Opinamos que debe existir una información correcta sobre tales extremos, para que el trasplante ocupe su justo lugar en la problemática social del enfermo de riñón. Hay una razón humana, poderosa, para que el trasplante represente un objetivo deseable, y es que al menos durante un período de tiempo normalmente de cinco años el 50% de los enfermos han podido abrir un paréntesis en su dependencia de la máquina, en el peor de los casos. Nos referimos a los trasplantes con riñón de cadáver, que constituyen la gran mayoría de los que se realizan. Y en el mejor de ellos, se ha liberado de por vida de lo que parece una verdadera pesadilla, sobre todo para las personas sanas que contemplan el problema desde fuera y se asombran y horrorizan de tan tiránica dependencia. Pero nos permitimos observar que la humanidad celebraría con la mayor de las alegrías la noticia de que los enfermos de cáncer se podrían mantener vivos, y sin sufrir, con doce horas de diálisis a la semana.

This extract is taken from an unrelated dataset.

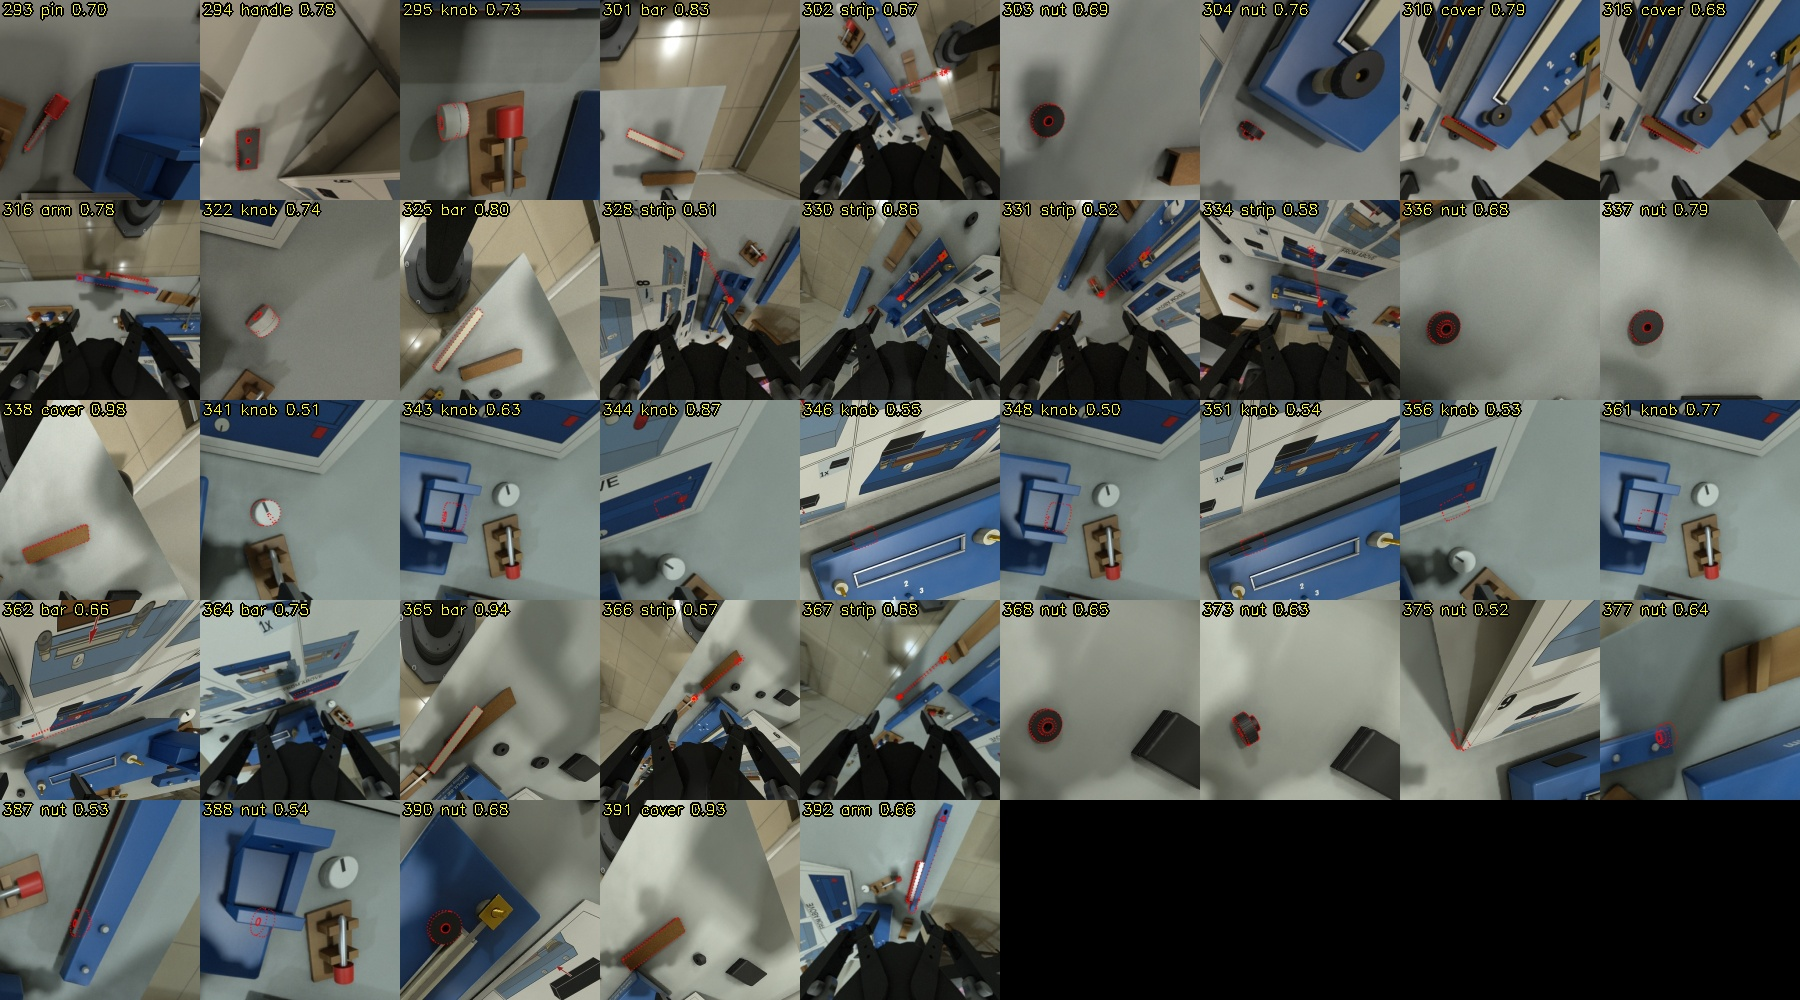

Existen actualmente en España 157 centros de diálisis, de los cuales veintinueve se encuentran en Cataluña, que juntamente con Suiza, Suecia, Israel y Dinamarca son las únicas comunidades que cubren sus necesidades de forma total. Respecto at trasplante hay en España veinte centros, de los que siete están en Madrid, cinco en Barcelona (uno en Hospitalet) y los demás se distribuyen por Santander, Salamanca, Sevilla, Bilbao, Oviedo, La Coruña y Zaragoza.
Evidentemente, la vida de los enfermos renales depende de los centros de diálisis. Actualmente en España el 70% de ellos son centros privados, dándose la circunstancia de que en los centros estatales el tratamiento por diálisis resulta un 30% más costoso que en los centros privados, además de producirse, para los nefrólogos que trabajan en aquéllos, extraordinarias dificultades de utillaje y equipo humano. Esta situación fue la que generó -felizmente para los enfermos- la aparición de los centros privados, sin los cuales, y ante la escasez de trasplantes, los enfermos de insuficiencia renal estarían, en un gran porcentaje, pasivamente condenados a muerte. Resulta dramático, pero verdadero, recordar que antes de la proliferación de la diálisis, y en países adelantados como Estados Unidos, los médicos de los hospitales, abrumados por tener que tomar decisiones de vida o muerte ante el exceso de enfermos y la precariedad de medios, exigieron de la Administración la formación de las llamadas comisiones de muerte, en las que un sacerdote, un sociólogo, un economista y un moralista compartían con el médico la elección de los pocos que iban a salvarse. Estamos hablando de 1960, no de la Edad Media.